Any combination of six common, yet potentially fatal, leadership errors can cause the failure of a major corporate change initiative, says Doug Wesley, president and founder of Florida-based ChangeCraft Corporation, a company specializing in corporate culture transformation. The errors are vision blindness, not knowing when to start, not knowing your place, playing by old rules, never being satisfied and not knowing when to quit.
"Some leaders become so deeply committed to advancing their values and ideals that they lose their peripheral vision of today's realities," says Wesley. He refers to this as vision blindness -- being so sure that your vision for the future is right that you fail to take into account critical factors, either internal or external.
Not knowing when to start can be just as fatal to a change effort. "An organization can wait so long to accept an inevitable change that it may be impossible to catch up with those who invested earlier in the new skills and systems," says Wesley. "When a company is behind the curve like this, it finds itself losing contests to recruit talented people; it may also become a burial ground for other companies' employees who were unable, or unwilling, to accept the change."
Since successful organizational change is a collaborative effort, not knowing your place can put a company at a disadvantage from the get-go. And playing by the old rules, says Wesley, won't even get you off the starting block. "Implementing organizational change is an offensive activity designed to create a new -- and desired -- reality. Transformational change disrupts familiar patterns. When the leaders of a company set a new direction, it is evident that people who produce, sell, and deliver products or services must change the ways they work," he explains.
Never being satisfied and not knowing when to quit can lead a company to continue changing, even when it's no longer necessary, or even healthy, for a company's growth.
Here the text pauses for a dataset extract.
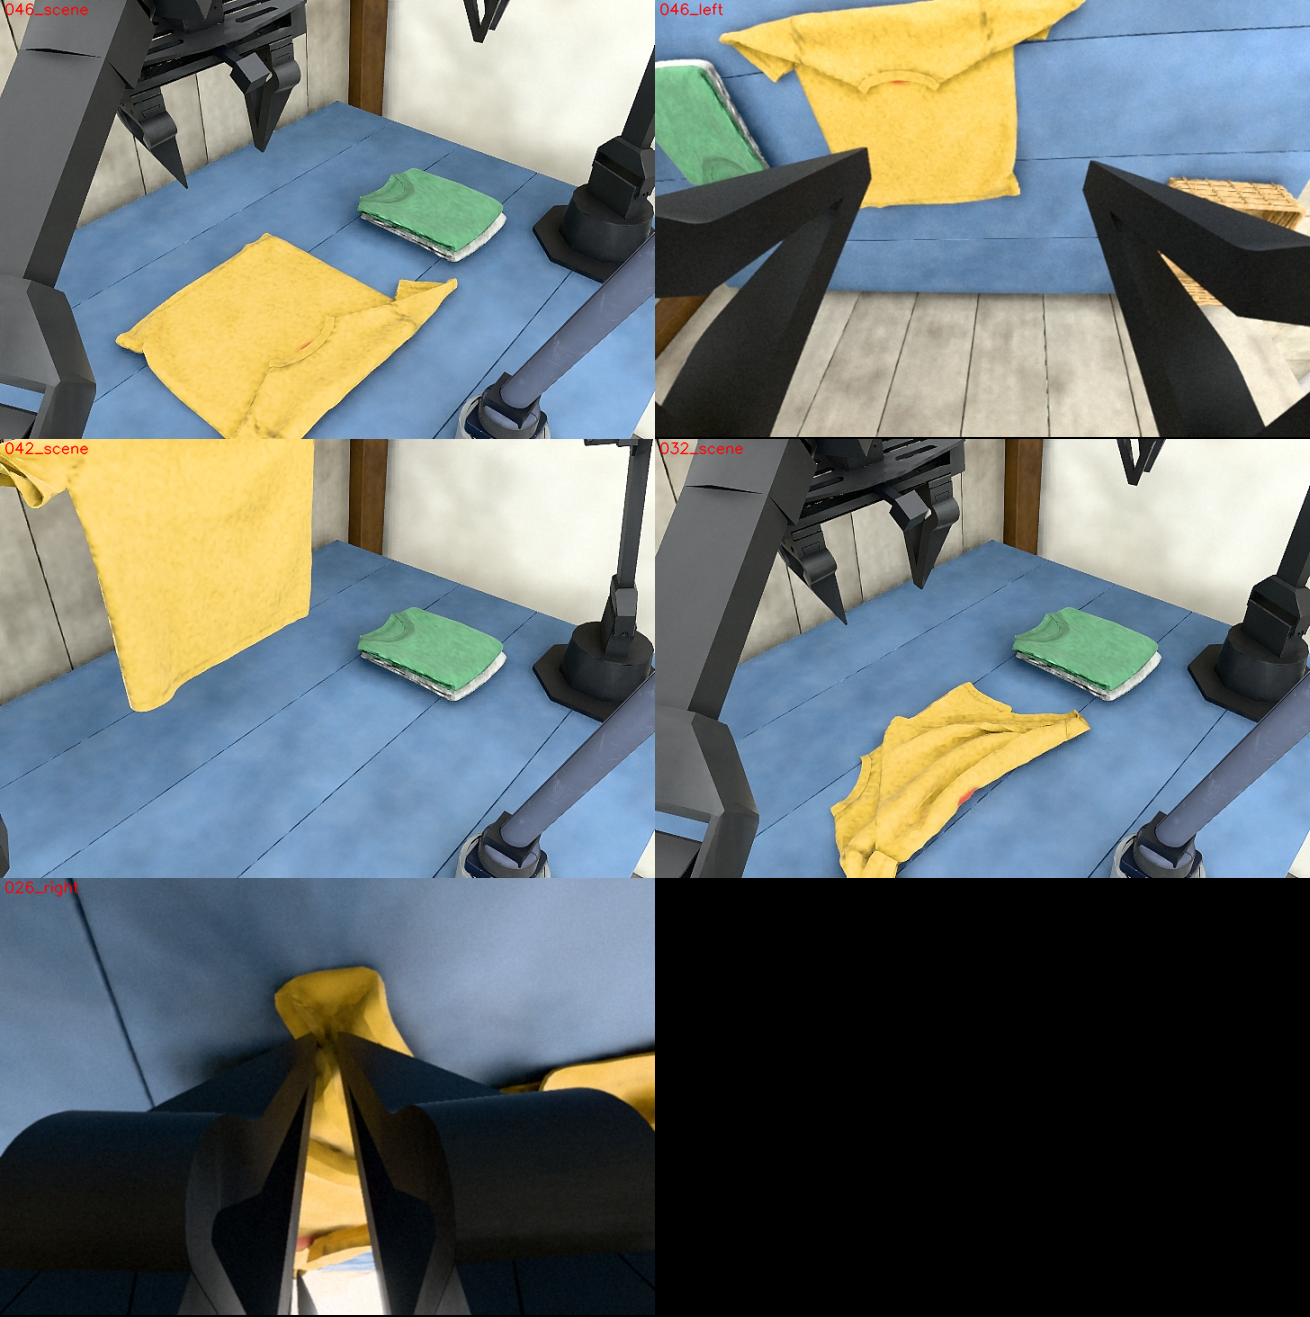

Wesley says company leaders can avoid these errors by weaving the visions of others into their strategic direction and by identifying change sponsors and change agents, who are responsible for endorsing and implementing the necessary change processes within the organization.
"Large, complex organizations must adapt systematically and successfully to change," says Stephan Haeckel, director of strategic studies at IBM's Advanced Business Institute and author of "Adaptive Enterprise." Haeckel is the creator of a new strategic model he calls sense-and-respond, which makes it possible for large companies to execute the kind of flexible, close-to-the-customer strategies newcomers have used against them. "The only kind of strategy that makes sense in the face of unpredictable change is to become adaptive," says Haeckel.
To overcome employee resistance, three behaviors are needed, adds Don Harrison, president of Implementation Management Associates in Brighton, Colorado. "Many managers focus on the easiest and least effective behavior, expressing commitment, and on the second most effective behavior -- modeling commitment. But what's most important is reinforcing commitment with planned resource allocation and formal and informal rewards or punishments."